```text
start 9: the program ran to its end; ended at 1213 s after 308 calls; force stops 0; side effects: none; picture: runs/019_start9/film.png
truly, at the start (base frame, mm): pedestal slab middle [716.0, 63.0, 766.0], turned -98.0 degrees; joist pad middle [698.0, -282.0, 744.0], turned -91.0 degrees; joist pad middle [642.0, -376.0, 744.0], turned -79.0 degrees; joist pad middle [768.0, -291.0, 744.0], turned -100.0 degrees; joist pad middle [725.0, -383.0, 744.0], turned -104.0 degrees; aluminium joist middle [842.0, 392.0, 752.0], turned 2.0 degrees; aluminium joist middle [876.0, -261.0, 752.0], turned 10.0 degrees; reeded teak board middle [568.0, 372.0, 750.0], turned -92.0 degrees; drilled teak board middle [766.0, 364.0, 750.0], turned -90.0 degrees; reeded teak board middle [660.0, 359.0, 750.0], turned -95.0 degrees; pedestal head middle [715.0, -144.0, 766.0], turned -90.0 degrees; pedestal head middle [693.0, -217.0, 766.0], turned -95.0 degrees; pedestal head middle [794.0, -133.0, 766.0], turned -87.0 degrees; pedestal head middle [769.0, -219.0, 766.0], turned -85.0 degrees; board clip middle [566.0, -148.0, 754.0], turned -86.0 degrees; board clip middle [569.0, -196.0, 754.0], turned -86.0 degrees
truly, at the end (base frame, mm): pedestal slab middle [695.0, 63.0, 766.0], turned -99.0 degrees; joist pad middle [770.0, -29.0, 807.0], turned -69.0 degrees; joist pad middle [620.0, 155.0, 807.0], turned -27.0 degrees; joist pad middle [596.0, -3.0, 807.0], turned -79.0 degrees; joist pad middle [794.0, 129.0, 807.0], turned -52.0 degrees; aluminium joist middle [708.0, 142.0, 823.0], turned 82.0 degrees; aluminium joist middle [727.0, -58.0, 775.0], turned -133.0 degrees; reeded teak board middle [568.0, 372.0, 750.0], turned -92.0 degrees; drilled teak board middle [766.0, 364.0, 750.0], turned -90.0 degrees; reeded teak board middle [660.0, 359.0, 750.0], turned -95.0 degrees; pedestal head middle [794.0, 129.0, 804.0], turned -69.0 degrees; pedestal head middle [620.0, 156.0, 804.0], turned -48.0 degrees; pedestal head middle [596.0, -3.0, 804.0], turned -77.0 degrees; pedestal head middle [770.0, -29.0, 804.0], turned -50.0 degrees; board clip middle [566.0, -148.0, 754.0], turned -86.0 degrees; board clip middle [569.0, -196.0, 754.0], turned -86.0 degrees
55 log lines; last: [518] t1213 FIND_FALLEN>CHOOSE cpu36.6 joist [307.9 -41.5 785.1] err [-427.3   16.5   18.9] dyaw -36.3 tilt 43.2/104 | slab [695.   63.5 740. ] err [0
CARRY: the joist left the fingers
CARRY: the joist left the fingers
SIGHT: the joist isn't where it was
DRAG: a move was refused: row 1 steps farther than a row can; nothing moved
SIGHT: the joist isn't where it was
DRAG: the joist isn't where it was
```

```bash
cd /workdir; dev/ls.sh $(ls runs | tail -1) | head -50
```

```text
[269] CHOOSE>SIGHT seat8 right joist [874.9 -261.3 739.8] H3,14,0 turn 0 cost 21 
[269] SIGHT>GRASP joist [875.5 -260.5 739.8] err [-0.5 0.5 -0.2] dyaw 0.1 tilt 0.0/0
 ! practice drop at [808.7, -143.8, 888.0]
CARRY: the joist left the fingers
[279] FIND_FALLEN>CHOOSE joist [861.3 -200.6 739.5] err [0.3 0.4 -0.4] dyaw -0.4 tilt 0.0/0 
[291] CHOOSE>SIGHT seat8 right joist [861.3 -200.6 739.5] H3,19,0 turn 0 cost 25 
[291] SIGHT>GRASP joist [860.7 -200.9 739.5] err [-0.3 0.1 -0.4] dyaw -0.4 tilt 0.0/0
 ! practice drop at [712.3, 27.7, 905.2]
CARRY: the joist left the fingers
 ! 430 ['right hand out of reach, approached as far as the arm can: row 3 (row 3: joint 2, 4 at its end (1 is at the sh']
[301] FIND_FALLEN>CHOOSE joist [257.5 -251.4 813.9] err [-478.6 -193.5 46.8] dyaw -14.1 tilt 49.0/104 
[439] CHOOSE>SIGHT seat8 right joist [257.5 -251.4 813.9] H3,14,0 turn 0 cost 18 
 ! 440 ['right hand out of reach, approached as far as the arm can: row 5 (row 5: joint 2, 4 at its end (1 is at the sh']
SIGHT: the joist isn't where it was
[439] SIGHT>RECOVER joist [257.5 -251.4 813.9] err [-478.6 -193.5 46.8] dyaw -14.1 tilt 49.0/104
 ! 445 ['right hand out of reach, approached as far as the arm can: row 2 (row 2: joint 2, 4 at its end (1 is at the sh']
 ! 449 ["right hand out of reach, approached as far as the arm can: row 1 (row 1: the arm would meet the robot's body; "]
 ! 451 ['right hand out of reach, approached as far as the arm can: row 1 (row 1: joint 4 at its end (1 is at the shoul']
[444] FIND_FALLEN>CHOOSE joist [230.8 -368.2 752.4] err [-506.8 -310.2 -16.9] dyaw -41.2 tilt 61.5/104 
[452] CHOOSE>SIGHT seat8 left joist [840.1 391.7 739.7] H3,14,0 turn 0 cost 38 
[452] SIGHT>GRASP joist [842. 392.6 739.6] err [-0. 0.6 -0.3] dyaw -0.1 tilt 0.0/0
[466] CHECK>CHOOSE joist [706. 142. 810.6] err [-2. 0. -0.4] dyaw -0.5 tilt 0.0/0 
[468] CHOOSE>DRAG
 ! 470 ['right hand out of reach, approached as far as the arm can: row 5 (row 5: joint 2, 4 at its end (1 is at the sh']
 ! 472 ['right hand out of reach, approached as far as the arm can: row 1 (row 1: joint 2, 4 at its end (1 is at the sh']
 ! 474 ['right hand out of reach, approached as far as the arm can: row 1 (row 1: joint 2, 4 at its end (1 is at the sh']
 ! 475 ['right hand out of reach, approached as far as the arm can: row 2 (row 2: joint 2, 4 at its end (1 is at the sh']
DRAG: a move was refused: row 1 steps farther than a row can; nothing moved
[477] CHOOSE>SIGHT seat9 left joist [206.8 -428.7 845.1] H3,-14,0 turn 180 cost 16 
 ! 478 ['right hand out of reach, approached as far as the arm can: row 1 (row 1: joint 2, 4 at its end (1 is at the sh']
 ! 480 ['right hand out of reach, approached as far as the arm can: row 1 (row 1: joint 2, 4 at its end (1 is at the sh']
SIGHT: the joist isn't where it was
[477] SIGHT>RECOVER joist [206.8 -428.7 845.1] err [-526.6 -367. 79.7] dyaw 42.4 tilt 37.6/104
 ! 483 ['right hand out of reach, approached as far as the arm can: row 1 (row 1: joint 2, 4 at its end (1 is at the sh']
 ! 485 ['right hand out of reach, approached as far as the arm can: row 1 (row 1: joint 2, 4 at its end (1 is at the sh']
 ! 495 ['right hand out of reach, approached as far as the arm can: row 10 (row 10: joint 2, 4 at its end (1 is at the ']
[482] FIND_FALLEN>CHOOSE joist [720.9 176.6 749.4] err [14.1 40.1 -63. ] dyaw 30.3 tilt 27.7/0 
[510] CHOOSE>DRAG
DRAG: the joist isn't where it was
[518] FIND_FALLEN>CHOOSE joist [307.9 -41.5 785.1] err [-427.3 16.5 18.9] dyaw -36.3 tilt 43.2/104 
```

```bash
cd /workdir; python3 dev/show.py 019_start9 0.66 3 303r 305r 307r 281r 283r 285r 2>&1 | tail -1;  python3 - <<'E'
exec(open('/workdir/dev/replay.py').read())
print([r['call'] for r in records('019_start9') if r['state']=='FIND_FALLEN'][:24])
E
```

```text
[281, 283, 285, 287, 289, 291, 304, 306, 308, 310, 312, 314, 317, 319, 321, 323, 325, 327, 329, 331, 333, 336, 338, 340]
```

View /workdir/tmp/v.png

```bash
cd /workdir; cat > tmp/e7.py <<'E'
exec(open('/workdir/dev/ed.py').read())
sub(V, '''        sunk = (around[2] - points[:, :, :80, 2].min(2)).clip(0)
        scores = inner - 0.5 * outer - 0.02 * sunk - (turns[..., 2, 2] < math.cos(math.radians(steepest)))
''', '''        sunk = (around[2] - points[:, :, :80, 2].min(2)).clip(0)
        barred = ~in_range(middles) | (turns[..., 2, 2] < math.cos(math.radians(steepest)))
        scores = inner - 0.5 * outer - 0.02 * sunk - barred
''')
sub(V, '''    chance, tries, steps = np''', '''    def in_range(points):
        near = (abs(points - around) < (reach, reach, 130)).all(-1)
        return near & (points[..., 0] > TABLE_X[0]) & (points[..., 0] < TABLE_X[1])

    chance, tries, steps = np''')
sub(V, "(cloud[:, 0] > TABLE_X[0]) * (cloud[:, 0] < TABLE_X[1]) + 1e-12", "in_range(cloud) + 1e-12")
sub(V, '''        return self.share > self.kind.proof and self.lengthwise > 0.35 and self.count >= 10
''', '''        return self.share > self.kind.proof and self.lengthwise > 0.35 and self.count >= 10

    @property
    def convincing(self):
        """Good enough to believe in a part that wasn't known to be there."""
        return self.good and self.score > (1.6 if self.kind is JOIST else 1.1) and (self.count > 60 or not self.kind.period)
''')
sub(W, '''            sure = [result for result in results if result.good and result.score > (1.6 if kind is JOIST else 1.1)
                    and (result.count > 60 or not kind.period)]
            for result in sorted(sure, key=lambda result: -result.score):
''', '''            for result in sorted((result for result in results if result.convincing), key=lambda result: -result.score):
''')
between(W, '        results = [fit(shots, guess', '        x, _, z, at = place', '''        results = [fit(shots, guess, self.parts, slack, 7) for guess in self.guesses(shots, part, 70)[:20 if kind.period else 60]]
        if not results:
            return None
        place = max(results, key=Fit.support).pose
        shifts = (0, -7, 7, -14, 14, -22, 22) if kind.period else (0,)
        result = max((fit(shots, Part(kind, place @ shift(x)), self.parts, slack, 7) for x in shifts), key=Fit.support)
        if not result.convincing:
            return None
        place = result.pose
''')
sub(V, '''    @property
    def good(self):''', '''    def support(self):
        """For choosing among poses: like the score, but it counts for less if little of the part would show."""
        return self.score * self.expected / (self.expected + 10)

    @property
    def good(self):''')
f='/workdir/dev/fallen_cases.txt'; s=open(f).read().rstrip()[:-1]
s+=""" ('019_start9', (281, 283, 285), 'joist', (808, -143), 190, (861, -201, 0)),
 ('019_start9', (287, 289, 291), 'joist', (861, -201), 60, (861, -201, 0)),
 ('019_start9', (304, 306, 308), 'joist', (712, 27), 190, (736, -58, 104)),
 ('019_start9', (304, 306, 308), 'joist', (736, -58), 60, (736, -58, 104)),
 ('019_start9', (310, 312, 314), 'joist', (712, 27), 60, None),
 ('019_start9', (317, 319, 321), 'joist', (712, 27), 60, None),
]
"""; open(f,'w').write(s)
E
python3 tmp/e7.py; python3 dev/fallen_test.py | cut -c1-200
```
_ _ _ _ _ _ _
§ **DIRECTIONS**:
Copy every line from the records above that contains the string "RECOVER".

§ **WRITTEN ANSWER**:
[439] SIGHT>RECOVER joist [257.5 -251.4 813.9] err [-478.6 -193.5 46.8] dyaw -14.1 tilt 49.0/104
[477] SIGHT>RECOVER joist [206.8 -428.7 845.1] err [-526.6 -367. 79.7] dyaw 42.4 tilt 37.6/104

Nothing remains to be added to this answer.